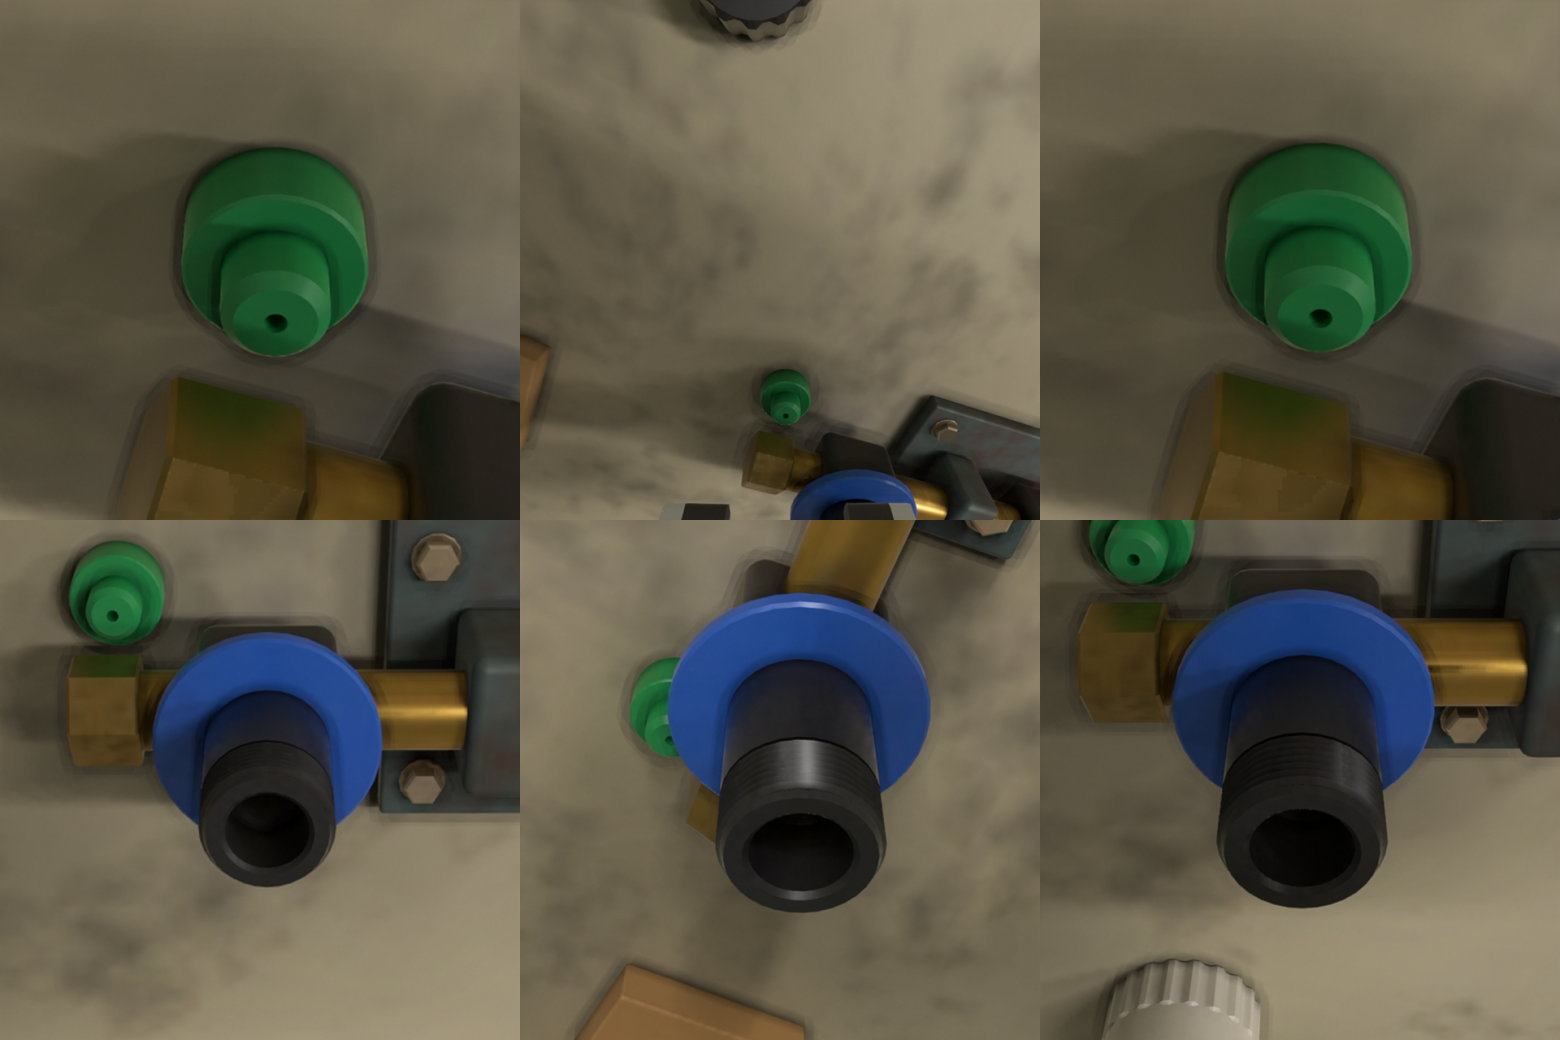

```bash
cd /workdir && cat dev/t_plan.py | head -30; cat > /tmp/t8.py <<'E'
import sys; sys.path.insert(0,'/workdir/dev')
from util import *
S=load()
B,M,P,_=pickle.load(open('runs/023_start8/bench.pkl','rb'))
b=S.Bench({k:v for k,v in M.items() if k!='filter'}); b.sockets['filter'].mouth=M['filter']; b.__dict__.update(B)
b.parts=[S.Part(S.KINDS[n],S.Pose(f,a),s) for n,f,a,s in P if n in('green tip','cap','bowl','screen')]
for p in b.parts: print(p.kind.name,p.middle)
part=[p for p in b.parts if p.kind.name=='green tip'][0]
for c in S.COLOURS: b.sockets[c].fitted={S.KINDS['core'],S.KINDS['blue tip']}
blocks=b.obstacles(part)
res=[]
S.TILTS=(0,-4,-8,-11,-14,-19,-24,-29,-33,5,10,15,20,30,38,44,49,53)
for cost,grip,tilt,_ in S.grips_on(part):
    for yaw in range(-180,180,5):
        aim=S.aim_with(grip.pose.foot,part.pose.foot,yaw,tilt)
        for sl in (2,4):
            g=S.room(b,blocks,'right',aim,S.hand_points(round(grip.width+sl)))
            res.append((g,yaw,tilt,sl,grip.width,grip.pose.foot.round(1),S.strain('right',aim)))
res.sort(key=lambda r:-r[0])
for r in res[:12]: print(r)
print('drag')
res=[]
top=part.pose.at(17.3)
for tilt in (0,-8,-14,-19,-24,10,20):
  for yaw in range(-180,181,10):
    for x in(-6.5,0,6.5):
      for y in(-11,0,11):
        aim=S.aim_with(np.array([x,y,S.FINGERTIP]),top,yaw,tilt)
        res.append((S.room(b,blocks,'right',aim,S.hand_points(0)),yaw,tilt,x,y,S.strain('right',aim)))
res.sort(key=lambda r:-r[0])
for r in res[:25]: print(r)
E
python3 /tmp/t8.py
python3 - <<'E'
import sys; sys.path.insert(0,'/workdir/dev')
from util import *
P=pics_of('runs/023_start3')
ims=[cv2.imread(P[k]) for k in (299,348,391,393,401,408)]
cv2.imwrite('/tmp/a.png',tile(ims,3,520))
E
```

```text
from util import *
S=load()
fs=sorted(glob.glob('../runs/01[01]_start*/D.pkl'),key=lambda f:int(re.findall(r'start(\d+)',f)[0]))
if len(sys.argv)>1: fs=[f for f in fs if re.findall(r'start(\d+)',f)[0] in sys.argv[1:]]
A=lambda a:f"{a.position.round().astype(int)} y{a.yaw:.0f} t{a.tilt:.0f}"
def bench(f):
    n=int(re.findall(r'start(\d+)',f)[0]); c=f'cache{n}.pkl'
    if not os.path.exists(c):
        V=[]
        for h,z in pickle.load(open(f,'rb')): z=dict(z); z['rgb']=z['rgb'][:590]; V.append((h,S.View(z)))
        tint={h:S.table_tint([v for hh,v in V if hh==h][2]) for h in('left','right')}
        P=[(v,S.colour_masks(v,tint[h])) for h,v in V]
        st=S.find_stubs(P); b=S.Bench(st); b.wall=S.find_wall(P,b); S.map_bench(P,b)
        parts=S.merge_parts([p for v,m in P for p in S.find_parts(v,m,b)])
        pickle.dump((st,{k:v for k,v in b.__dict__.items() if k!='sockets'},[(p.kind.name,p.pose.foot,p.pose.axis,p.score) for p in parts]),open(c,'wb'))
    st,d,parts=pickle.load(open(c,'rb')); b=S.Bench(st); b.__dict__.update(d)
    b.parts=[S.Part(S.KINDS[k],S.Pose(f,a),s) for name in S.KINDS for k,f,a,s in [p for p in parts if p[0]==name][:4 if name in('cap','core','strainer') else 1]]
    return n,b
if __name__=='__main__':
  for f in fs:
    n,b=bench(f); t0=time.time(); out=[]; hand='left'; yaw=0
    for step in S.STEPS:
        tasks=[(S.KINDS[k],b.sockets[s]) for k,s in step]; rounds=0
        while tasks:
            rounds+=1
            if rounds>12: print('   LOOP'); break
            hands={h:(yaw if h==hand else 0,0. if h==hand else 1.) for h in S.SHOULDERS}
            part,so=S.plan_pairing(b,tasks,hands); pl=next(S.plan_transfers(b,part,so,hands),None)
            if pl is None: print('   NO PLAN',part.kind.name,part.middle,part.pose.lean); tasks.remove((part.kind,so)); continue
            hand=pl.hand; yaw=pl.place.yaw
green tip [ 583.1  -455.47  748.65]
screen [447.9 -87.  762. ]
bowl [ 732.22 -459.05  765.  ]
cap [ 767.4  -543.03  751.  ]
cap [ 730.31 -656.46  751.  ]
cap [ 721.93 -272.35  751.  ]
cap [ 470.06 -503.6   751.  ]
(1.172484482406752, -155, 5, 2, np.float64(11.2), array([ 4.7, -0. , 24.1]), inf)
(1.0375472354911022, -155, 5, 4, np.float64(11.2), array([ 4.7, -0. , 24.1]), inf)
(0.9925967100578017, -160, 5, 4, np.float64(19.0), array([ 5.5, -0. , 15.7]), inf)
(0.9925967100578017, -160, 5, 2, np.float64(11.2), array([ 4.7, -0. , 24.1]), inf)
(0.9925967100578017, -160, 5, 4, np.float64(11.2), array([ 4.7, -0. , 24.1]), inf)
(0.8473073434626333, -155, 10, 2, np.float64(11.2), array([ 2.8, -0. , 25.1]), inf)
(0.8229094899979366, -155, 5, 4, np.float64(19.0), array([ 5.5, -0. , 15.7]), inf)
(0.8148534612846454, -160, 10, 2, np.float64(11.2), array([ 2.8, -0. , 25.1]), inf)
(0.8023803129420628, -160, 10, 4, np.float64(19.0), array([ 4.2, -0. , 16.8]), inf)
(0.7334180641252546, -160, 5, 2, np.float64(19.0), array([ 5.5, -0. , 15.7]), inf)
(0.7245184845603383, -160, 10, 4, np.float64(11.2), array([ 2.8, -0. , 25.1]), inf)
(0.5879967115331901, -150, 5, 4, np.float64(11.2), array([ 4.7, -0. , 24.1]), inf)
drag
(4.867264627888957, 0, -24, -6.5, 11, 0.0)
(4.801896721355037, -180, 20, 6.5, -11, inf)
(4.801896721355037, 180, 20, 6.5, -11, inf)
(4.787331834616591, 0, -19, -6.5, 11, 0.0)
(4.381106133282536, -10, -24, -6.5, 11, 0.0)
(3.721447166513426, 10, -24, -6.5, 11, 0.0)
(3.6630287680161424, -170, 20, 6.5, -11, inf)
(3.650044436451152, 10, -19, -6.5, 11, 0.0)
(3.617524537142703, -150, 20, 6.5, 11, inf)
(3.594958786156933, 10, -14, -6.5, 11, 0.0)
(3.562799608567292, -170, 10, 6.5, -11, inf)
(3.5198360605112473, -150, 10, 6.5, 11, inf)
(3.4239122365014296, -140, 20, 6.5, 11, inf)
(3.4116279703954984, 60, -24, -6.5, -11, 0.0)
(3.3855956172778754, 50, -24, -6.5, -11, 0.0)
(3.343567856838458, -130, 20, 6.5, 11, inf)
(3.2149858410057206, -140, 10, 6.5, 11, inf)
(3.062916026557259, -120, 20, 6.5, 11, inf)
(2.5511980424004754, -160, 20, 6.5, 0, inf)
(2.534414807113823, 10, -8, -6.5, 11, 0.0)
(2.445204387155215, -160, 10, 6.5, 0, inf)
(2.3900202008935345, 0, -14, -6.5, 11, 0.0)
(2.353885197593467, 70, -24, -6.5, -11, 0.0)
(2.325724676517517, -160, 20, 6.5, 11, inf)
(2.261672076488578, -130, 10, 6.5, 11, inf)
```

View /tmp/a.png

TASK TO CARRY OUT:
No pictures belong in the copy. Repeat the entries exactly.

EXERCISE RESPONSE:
```bash
cd /workdir && cat dev/t_plan.py | head -30; cat > /tmp/t8.py <<'E'
import sys; sys.path.insert(0,'/workdir/dev')
from util import *
S=load()
B,M,P,_=pickle.load(open('runs/023_start8/bench.pkl','rb'))
b=S.Bench({k:v for k,v in M.items() if k!='filter'}); b.sockets['filter'].mouth=M['filter']; b.__dict__.update(B)
b.parts=[S.Part(S.KINDS[n],S.Pose(f,a),s) for n,f,a,s in P if n in('green tip','cap','bowl','screen')]
for p in b.parts: print(p.kind.name,p.middle)
part=[p for p in b.parts if p.kind.name=='green tip'][0]
for c in S.COLOURS: b.sockets[c].fitted={S.KINDS['core'],S.KINDS['blue tip']}
blocks=b.obstacles(part)
res=[]
S.TILTS=(0,-4,-8,-11,-14,-19,-24,-29,-33,5,10,15,20,30,38,44,49,53)
for cost,grip,tilt,_ in S.grips_on(part):
    for yaw in range(-180,180,5):
        aim=S.aim_with(grip.pose.foot,part.pose.foot,yaw,tilt)
        for sl in (2,4):
            g=S.room(b,blocks,'right',aim,S.hand_points(round(grip.width+sl)))
            res.append((g,yaw,tilt,sl,grip.width,grip.pose.foot.round(1),S.strain('right',aim)))
res.sort(key=lambda r:-r[0])
for r in res[:12]: print(r)
print('drag')
res=[]
top=part.pose.at(17.3)
for tilt in (0,-8,-14,-19,-24,10,20):
  for yaw in range(-180,181,10):
    for x in(-6.5,0,6.5):
      for y in(-11,0,11):
        aim=S.aim_with(np.array([x,y,S.FINGERTIP]),top,yaw,tilt)
        res.append((S.room(b,blocks,'right',aim,S.hand_points(0)),yaw,tilt,x,y,S.strain('right',aim)))
res.sort(key=lambda r:-r[0])
for r in res[:25]: print(r)
E
python3 /tmp/t8.py
python3 - <<'E'
import sys; sys.path.insert(0,'/workdir/dev')
from util import *
P=pics_of('runs/023_start3')
ims=[cv2.imread(P[k]) for k in (299,348,391,393,401,408)]
cv2.imwrite('/tmp/a.png',tile(ims,3,520))
E
```

```text
from util import *
S=load()
fs=sorted(glob.glob('../runs/01[01]_start*/D.pkl'),key=lambda f:int(re.findall(r'start(\d+)',f)[0]))
if len(sys.argv)>1: fs=[f for f in fs if re.findall(r'start(\d+)',f)[0] in sys.argv[1:]]
A=lambda a:f"{a.position.round().astype(int)} y{a.yaw:.0f} t{a.tilt:.0f}"
def bench(f):
    n=int(re.findall(r'start(\d+)',f)[0]); c=f'cache{n}.pkl'
    if not os.path.exists(c):
        V=[]
        for h,z in pickle.load(open(f,'rb')): z=dict(z); z['rgb']=z['rgb'][:590]; V.append((h,S.View(z)))
        tint={h:S.table_tint([v for hh,v in V if hh==h][2]) for h in('left','right')}
        P=[(v,S.colour_masks(v,tint[h])) for h,v in V]
        st=S.find_stubs(P); b=S.Bench(st); b.wall=S.find_wall(P,b); S.map_bench(P,b)
        parts=S.merge_parts([p for v,m in P for p in S.find_parts(v,m,b)])
        pickle.dump((st,{k:v for k,v in b.__dict__.items() if k!='sockets'},[(p.kind.name,p.pose.foot,p.pose.axis,p.score) for p in parts]),open(c,'wb'))
    st,d,parts=pickle.load(open(c,'rb')); b=S.Bench(st); b.__dict__.update(d)
    b.parts=[S.Part(S.KINDS[k],S.Pose(f,a),s) for name in S.KINDS for k,f,a,s in [p for p in parts if p[0]==name][:4 if name in('cap','core','strainer') else 1]]
    return n,b
if __name__=='__main__':
  for f in fs:
    n,b=bench(f); t0=time.time(); out=[]; hand='left'; yaw=0
    for step in S.STEPS:
        tasks=[(S.KINDS[k],b.sockets[s]) for k,s in step]; rounds=0
        while tasks:
            rounds+=1
            if rounds>12: print('   LOOP'); break
            hands={h:(yaw if h==hand else 0,0. if h==hand else 1.) for h in S.SHOULDERS}
            part,so=S.plan_pairing(b,tasks,hands); pl=next(S.plan_transfers(b,part,so,hands),None)
            if pl is None: print('   NO PLAN',part.kind.name,part.middle,part.pose.lean); tasks.remove((part.kind,so)); continue
            hand=pl.hand; yaw=pl.place.yaw
green tip [ 583.1  -455.47  748.65]
screen [447.9 -87.  762. ]
bowl [ 732.22 -459.05  765.  ]
cap [ 767.4  -543.03  751.  ]
cap [ 730.31 -656.46  751.  ]
cap [ 721.93 -272.35  751.  ]
cap [ 470.06 -503.6   751.  ]
(1.172484482406752, -155, 5, 2, np.float64(11.2), array([ 4.7, -0. , 24.1]), inf)
(1.0375472354911022, -155, 5, 4, np.float64(11.2), array([ 4.7, -0. , 24.1]), inf)
(0.9925967100578017, -160, 5, 4, np.float64(19.0), array([ 5.5, -0. , 15.7]), inf)
(0.9925967100578017, -160, 5, 2, np.float64(11.2), array([ 4.7, -0. , 24.1]), inf)
(0.9925967100578017, -160, 5, 4, np.float64(11.2), array([ 4.7, -0. , 24.1]), inf)
(0.8473073434626333, -155, 10, 2, np.float64(11.2), array([ 2.8, -0. , 25.1]), inf)
(0.8229094899979366, -155, 5, 4, np.float64(19.0), array([ 5.5, -0. , 15.7]), inf)
(0.8148534612846454, -160, 10, 2, np.float64(11.2), array([ 2.8, -0. , 25.1]), inf)
(0.8023803129420628, -160, 10, 4, np.float64(19.0), array([ 4.2, -0. , 16.8]), inf)
(0.7334180641252546, -160, 5, 2, np.float64(19.0), array([ 5.5, -0. , 15.7]), inf)
(0.7245184845603383, -160, 10, 4, np.float64(11.2), array([ 2.8, -0. , 25.1]), inf)
(0.5879967115331901, -150, 5, 4, np.float64(11.2), array([ 4.7, -0. , 24.1]), inf)
drag
(4.867264627888957, 0, -24, -6.5, 11, 0.0)
(4.801896721355037, -180, 20, 6.5, -11, inf)
(4.801896721355037, 180, 20, 6.5, -11, inf)
(4.787331834616591, 0, -19, -6.5, 11, 0.0)
(4.381106133282536, -10, -24, -6.5, 11, 0.0)
(3.721447166513426, 10, -24, -6.5, 11, 0.0)
(3.6630287680161424, -170, 20, 6.5, -11, inf)
(3.650044436451152, 10, -19, -6.5, 11, 0.0)
(3.617524537142703, -150, 20, 6.5, 11, inf)
(3.594958786156933, 10, -14, -6.5, 11, 0.0)
(3.562799608567292, -170, 10, 6.5, -11, inf)
(3.5198360605112473, -150, 10, 6.5, 11, inf)
(3.4239122365014296, -140, 20, 6.5, 11, inf)
(3.4116279703954984, 60, -24, -6.5, -11, 0.0)
(3.3855956172778754, 50, -24, -6.5, -11, 0.0)
(3.343567856838458, -130, 20, 6.5, 11, inf)
(3.2149858410057206, -140, 10, 6.5, 11, inf)
(3.062916026557259, -120, 20, 6.5, 11, inf)
(2.5511980424004754, -160, 20, 6.5, 0, inf)
(2.534414807113823, 10, -8, -6.5, 11, 0.0)
(2.445204387155215, -160, 10, 6.5, 0, inf)
(2.3900202008935345, 0, -14, -6.5, 11, 0.0)
(2.353885197593467, 70, -24, -6.5, -11, 0.0)
(2.325724676517517, -160, 20, 6.5, 11, inf)
(2.261672076488578, -130, 10, 6.5, 11, inf)
```

View /tmp/a.png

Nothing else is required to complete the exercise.